Bagi saya, alasan memiliki anak tidak sesimple “ agar ada yang merawat di masa tua, agar ada yang mengingat kita dalam doa ketika sudah tiada, agar kita merasa memiliki kebahagiaan yang lengkap, agar kita tidak dianggap mandul, agar kita diterima di kehidupan sosial”. Alasan-alasan ini saya fikir egois, karena masih berorientasi pada diri sendiri. Kata orang-orang cinta pada anak itu “uncoditional”, tanpa syarat. Lah, sebelum ada saja sudah banyak syarat begitu.

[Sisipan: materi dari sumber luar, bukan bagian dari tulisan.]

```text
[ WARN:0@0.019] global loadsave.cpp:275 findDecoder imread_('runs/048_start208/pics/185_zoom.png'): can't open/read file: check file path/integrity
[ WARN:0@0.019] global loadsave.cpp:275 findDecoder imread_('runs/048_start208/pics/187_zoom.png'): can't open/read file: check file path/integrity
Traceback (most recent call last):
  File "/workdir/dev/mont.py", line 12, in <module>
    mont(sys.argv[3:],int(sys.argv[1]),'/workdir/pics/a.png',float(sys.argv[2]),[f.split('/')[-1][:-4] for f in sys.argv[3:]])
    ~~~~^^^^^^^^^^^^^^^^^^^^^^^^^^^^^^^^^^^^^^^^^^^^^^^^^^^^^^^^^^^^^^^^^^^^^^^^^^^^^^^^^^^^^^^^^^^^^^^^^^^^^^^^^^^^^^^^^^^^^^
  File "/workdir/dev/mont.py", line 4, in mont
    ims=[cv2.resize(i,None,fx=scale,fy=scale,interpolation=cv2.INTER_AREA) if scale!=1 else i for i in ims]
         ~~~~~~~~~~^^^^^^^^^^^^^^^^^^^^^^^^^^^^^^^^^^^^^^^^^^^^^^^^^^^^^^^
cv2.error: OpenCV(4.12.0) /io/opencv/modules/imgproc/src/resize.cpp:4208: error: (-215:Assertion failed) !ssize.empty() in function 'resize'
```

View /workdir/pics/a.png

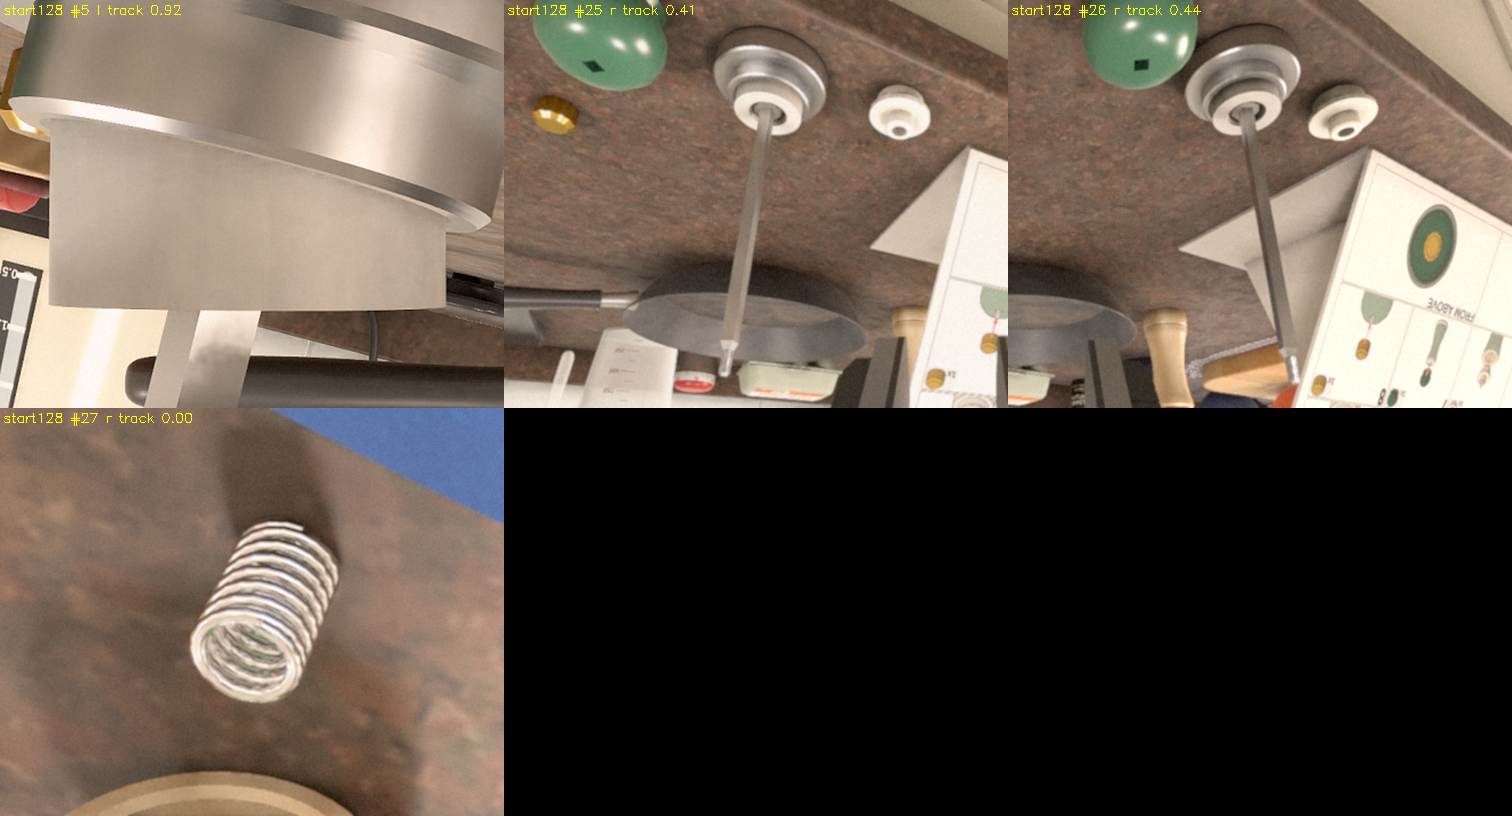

Belum lagi trend orangtua yang memaksa anak-anaknya untuk les dari umur 4 tahu, dari les baca, tulis, hitung, nari, musik, dengan harapan mereka akan menjadi anak yang cerdas tanpa pernah bertanya keinginan si Anak. Sejak kecil anak-anak dipaksanakn untuk begini dan begitu, tanpa diberi kebebasan untuk memilih. Sudah dilahirkan atas ego orang tua, setelah lahir malah dipaksakan untuk memilih jalan yang sudah ditetapkan oleh orang tua. Duhh!! well ya, memang ini diharapkan untuk kebaikan mereka, tapi apa harus seperti itu?

Ditambah dengan kecemasan, jika saya melahirkan anak di tahun-tahun ini, itu berarti saya melepaskan si anak untuk bertarung di dalam ring, yang memaksa manusia tidak hanya bertarung sesama manusia, tapi kecerdasan buatan yang kecerdasannya berkali-kali lipat dari manusia. So scary!!!!

Lagi pula, bukankah prestasi hari ini diukur dengan cara yg beda?. Mungkin zaman dahulu, melahirkan anak banyak dan selamat sampai dewasa merupakan sebuah prestasi. Mengingat kehidupan kala itu masih terbilang sulit, dunia medis dan teknologi tak semaju hari ini. Mungkin angka kematian bayi saat itu cukup tinggi juga. Jadi pertanyaan warisan "kapan punya anak?" Bisa saja tak lagi relevan. Karena hal itu bukan lagi dipandang sebagai prestasi (bagi sebagian orang).

Hari ini, prestasi bisa saja didefinisikan sebagai karir yang mapan, kepemilikan atas properti, lahan luas, rumah mentereng, dan hal-hal lainnya. Atau prestasi dalam benak saya yang berarti bermanfaat bagi orang lain. So, bisakah kita berhenti mengurusi kehidupan orang lain dengan bertanya "kapan punya anak?".